Opinar de una percepción aprendida con la vista, sin ser partícipe de su verdadera fuerza e intensidad. Un profesor nos explicaba a jóvenes, dóciles e inexpertos universitarios cómo llegar al fondo de un producto, cómo aprender a venderlo realmente: sumergirnos en la experiencia. «Para crear la imagen de una cerveza negra tienes que sentarte en esa taberna, pedir una y saborearla dentro de su ambiente, para conocer su verdadero significado» nos decía. A veces la cerveza negra no es tu prioridad, no te interesa más allá del efecto que te narran otros que la han probado, que se bañan en su olor, su sabor y su adictivo alcohol. Te sientas, observas, generas tu propia opinión —que es algo de lo que no nos libramos nunca, nuestro verdadero deporte de riesgo— sin necesidad de saborear esa esencia. La experiencia analítica que nunca nos dejó recrear una imagen consecuente.
La inocencia no se quiebra aquí a base de negrura, lo que interesa a Monica Stan y George Chiper en su debut tras las cámaras es la complejidad física de las drogas, la extrapolación de su morfología a la pantalla. Pasaron los años y se repite la dinámica de sentarte, observar y generar una respuesta ante algo en lo que no has participado. Aquí está el riesgo de Imaculat, reproducir las sensaciones por encima de una narración, sin necesidad de implicarnos con ningún tipo de experiencia concreta.
La película se apoya exclusivamente en una muchacha menuda, de aspecto candoroso, que acaricia el caos a través de la relación con sus otros compañeros, también prisioneros de las adicciones. Como si se adentrara en una cárcel elitista, Daria se convierte en el objeto de deseo de los habitantes de un centro de rehabilitación. Aunque a simple vista Imaculat refleja el trato abusivo sobre la mujer cuando esta va cayendo en un ambiente de indefensión, la lectura más interesante es el enfoque que parece surgir entrelazado con los impulsos básicos. Sin separarnos apenas unos milímetros de la piel de la protagonista en todo momento, pasando de una incómoda visión en primer plano a una rutina formal, se puede sentir, prácticamente oler todo el proceso de una adicción dentro, paradójicamente, de un lugar donde olvidarlo.

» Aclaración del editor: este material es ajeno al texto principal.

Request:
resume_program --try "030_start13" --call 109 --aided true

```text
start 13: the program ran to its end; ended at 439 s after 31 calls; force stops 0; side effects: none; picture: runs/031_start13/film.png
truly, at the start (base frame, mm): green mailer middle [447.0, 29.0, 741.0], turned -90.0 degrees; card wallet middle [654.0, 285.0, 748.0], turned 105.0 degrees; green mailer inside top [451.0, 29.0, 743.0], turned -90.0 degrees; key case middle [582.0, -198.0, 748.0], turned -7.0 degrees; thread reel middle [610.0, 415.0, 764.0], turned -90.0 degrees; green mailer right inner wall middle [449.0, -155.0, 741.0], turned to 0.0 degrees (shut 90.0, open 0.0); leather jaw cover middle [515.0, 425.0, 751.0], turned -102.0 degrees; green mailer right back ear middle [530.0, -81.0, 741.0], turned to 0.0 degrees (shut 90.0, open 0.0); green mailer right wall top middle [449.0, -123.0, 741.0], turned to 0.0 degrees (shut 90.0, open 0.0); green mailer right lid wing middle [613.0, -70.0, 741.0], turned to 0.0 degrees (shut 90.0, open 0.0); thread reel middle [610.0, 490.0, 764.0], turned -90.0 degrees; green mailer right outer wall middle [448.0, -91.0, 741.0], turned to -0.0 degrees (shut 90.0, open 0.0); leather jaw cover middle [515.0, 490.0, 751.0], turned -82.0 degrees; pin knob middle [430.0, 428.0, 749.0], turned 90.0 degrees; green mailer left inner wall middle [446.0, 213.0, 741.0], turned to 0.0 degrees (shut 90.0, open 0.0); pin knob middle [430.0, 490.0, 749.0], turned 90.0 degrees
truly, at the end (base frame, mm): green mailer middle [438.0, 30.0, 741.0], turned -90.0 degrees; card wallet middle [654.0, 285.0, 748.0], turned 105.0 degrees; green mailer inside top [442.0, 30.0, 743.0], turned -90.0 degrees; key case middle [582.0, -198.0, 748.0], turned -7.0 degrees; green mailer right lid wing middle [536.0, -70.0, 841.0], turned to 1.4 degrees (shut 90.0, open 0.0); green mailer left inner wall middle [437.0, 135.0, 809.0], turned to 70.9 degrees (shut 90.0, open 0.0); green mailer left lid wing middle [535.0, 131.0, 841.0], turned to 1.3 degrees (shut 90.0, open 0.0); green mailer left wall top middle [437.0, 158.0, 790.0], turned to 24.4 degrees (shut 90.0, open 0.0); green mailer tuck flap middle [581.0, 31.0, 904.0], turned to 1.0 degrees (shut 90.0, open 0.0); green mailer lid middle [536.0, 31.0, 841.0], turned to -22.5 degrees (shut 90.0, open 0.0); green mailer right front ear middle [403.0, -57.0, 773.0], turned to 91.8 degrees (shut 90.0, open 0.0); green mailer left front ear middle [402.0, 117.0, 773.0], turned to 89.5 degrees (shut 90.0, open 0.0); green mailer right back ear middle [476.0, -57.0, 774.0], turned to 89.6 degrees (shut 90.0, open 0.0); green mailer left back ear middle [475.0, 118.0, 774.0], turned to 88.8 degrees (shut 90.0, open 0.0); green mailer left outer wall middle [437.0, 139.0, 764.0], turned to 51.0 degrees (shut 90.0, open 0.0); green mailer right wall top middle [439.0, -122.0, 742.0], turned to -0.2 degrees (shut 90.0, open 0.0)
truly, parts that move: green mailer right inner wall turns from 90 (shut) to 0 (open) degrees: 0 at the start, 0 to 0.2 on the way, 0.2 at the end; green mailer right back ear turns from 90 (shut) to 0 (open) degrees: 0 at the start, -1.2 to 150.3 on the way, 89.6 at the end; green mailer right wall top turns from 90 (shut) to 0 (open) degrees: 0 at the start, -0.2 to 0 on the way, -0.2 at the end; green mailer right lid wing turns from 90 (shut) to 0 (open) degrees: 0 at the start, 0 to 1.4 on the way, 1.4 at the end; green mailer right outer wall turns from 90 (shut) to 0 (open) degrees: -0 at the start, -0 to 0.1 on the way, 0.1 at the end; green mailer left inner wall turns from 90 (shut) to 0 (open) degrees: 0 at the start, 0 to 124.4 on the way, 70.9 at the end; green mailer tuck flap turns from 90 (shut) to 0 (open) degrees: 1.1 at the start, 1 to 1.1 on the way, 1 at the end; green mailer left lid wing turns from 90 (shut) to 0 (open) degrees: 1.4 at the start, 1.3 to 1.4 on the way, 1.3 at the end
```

Daria se sumerge de lleno en un grupo cerrado que abre sus brazos sin que perdamos la sensación de estar frente a aves carroñeras ávidas de carne nueva. Así, una joven que supuestamente va a limitar sus necesidades dentro de un entorno blanco y desmitificado, conoce nuevas sensaciones que se transforman, poco a poco, en una nueva adicción, una totalmente física y angustiosamente dependiente, que se equipara a las luces y sombras de cualquier necesidad química. De los dulces inicios a la euforia, pasando por la suciedad de la demanda pagando el precio que se exija y el cuelgue definitivo donde ya nada importa, un éxtasis culpable y decadente, estos son todos y cada uno de los estímulos que Daria recibe desde una mirada limpia que se deja llevar por la necesidad.
Pero estamos ante un mismo problema, esta es la interpretación libre desde el desconocimiento, es la película que se descubre rebuscando entre los recursos que nos ofrecen, con una luz amarillenta, un vestuario tosco y anodino, un recinto pobre donde todo se reduce a cuerpos interaccionando, donde los límites no consiguen establecerse, para bien o para mal, y donde la incomodidad se repite hasta la náusea en detallistas actividades sin importancia, siempre partícipes de los silencios, las risas o los bloqueos de la joven protagonista al interactuar con cada uno de los personajes que se mimetizan con cualquier necesidad desbloqueada. La muchacha inmaculada que llegaba corrupta, el entorno protector que termina oprimiendo y la belleza ausente ante la idea de una mujer pisoteada por algo más que el patriarcado imperante en ese submundo recreado para la ocasión. Interesante propuesta aunque no resulte realmente rompedora, reinventar sus posibles significados ya indican una oferta que supera el lienzo en (casi) blanco.